The design brief for the Castlereagh Street building was based around Stockland’s desire to overcome the problem of ‘silos’ in the business. It also wanted to exemplify how existing buildings can achieve a good environmental performance. Bligh Voller Nield, architect for the project, addressed this issue by designing an open atrium throughout eight-storeys of the 32-storey building. This atrium was then interconnected with an open stair. But the atrium proved to be a challenge for Arup, who was responsible for fire engineering.
“Developing an open atrium high up in an existing building was a challenge. With eight floors open to each other, in the event of a fire, it would mean everyone would need to be evacuated at the same time. The zone smoke control system couldn’t achieve required pressure differentials for this number of floors, and fire fighting would be difficult, particularly in the unlikely event of sprinklers failing to control a fire,” says Marianne Foley, senior associate at Arup and project engineer for the project.

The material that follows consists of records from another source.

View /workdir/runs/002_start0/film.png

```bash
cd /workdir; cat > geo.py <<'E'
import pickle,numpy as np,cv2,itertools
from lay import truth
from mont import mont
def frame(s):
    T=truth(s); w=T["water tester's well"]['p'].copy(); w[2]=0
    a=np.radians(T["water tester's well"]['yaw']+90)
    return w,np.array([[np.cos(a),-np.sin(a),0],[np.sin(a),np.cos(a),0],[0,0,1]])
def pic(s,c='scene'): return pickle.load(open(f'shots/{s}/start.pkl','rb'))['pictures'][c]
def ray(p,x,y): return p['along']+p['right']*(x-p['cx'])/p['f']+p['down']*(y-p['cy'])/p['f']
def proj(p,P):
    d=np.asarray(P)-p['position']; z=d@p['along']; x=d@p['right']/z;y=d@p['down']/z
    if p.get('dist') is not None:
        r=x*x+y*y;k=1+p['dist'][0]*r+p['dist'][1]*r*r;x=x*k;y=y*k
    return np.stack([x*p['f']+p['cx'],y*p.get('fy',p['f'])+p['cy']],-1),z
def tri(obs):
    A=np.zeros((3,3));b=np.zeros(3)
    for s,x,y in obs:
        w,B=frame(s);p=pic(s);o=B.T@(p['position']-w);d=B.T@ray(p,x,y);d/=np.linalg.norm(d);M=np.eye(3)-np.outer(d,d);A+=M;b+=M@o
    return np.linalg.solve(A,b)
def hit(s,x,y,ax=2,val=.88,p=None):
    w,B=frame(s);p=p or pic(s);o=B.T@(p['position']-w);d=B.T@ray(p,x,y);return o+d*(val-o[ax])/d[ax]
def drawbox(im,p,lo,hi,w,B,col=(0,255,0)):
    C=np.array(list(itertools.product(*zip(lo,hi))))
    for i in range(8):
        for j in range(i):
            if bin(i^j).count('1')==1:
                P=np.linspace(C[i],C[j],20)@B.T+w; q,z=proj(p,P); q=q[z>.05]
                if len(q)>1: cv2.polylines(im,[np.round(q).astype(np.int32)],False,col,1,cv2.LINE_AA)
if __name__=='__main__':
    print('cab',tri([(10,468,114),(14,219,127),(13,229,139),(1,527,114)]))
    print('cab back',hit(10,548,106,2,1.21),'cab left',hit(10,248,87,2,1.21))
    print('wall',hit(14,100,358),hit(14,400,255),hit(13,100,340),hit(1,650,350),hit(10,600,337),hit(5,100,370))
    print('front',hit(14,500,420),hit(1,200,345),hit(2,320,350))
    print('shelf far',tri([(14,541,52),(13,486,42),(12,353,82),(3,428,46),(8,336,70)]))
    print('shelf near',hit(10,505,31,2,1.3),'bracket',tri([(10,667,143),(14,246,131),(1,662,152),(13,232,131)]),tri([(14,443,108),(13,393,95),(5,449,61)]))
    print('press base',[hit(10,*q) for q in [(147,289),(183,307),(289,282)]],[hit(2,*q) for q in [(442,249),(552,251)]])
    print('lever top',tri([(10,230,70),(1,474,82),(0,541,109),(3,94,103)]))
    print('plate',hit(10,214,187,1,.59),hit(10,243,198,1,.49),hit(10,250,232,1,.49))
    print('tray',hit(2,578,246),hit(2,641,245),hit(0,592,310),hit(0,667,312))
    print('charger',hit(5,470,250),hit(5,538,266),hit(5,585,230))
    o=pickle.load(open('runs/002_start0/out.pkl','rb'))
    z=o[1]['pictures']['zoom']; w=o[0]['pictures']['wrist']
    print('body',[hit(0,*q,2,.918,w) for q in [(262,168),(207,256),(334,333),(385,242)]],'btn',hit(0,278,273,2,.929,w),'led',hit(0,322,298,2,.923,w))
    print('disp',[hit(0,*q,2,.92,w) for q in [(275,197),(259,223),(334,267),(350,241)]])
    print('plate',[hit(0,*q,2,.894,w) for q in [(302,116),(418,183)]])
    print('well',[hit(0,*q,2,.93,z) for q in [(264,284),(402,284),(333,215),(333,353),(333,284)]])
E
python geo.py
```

The problem was in the event of a fire, smoke could easily spread to other floors in the building. Foley says one standard solution is to use large quantities of smoke exhaust from the top of the atrium, as well as high supply rates onto non-fire floors. But this solution was not possible at the Stockland headquarters as the atrium was not located at the top of the building and would have meant huge smoke exhaust ducts punched up through existing tenancies.
The design solution Arup applied was through the use of fire curtains to recreate compartmentation in the event of a fire. It also utilised a standard zone pressurisation system to minimise smoke spread between floors, as is done in standard high-rise buildings without atria.
Horizontal fire curtains were used on two floors, levels 25 and 27, to recreate the fire compartmentation that would have been given by floors. Vertical curtains were also used to close around the stairs at these levels to complete the compartmentation. This gave three fire compartments in the tenancy in the event of a fire — two of three storeys and one of two storeys.
“Fire curtains have not been widely used in Australia and even the use of vertical curtains would have been good to enable the creation of the open void. The real breakthrough came with the finding of the horizontal fire curtains,” Foley says. “The horizontal fire curtains are contained on a roller at the edge of the void and are carried on fine wires to seal the void on the fire trip. Because there is a stair running through the void, to achieve the sealing, vertical curtains were used in conjunction with the designing of the staggered void to complete the separation.”
The fire curtains were supplied and installed by Smoke Control and manufactured in Germany by Stoebich. The Fibershield fire curtains are made from a reinforced and coated glass fibre fabric, run in simple terms on a roller contained within a header box. The curtains run on side guides to achieve the sealing required to achieve the fire rating of -/120/-.
The curtains are electrically operated using electric motors and an electromagnetic brake to control the rate of closure. For the horizontal curtains, stainless steel cables spaced at 1,500 mm nominal centres are required to be installed across a horizontal opening to support the travel of the bottom bar. Unlike vertical fire curtains, horizontal curtains use a gas propulsion system rather than a gravity drop.
As the horizontal curtains hadn’t been used in Australia before, Arup undertook extensive research into the product. It carried out a review across its 150 global engineers on the performance of fire and smoke curtains in completed buildings to identify problem suppliers or manufacturers.
“Three specific issues came up that we hadn't expected. The first was a query about the weight of water that could be supported by the curtains, related to fire fighting. Although we didn't expect large amounts of water to end up on the curtains, brigades were concerned about the possibility of sudden failure of a curtain falling onto firefighters below,” Foley says.
To mitigate this, the manufacturer tested the curtain and amended its design slightly to ensure there would be leakage through the curtain to prevent unexpected failure. Bligh Voller Nield also designed the balustrade to minimise water flow onto the curtains.
The second issue was again a brigade concern about people jumping onto the curtains when they were in the closed position. “Although it's hard to imagine when and why this would happen, and although the curtains can take significant weight, as a potential safety issue it was taken seriously and signage included on the curtain to say 'do not walk',” Foley says.
Finally, curtains need relatively dust free guide rails and hence cannot be commissioned until the project is no longer a building site, or at least not until all dusty works are finished. Also, the pressures generated in buildings with zone pressurisation systems may be significantly greater than the required 20Pa, and may cause some interference for the drop of the vertical curtains. This is overcome by dropping the curtains before activating the zone pressurisation.
The fire curtains not only cater to the immediate threat of fire, but also cater for the future. There are no rules in terms of use of the curtains and there are no restrictions. The only maintenance requirement is stairs need to be kept clear to allow the curtains to drop.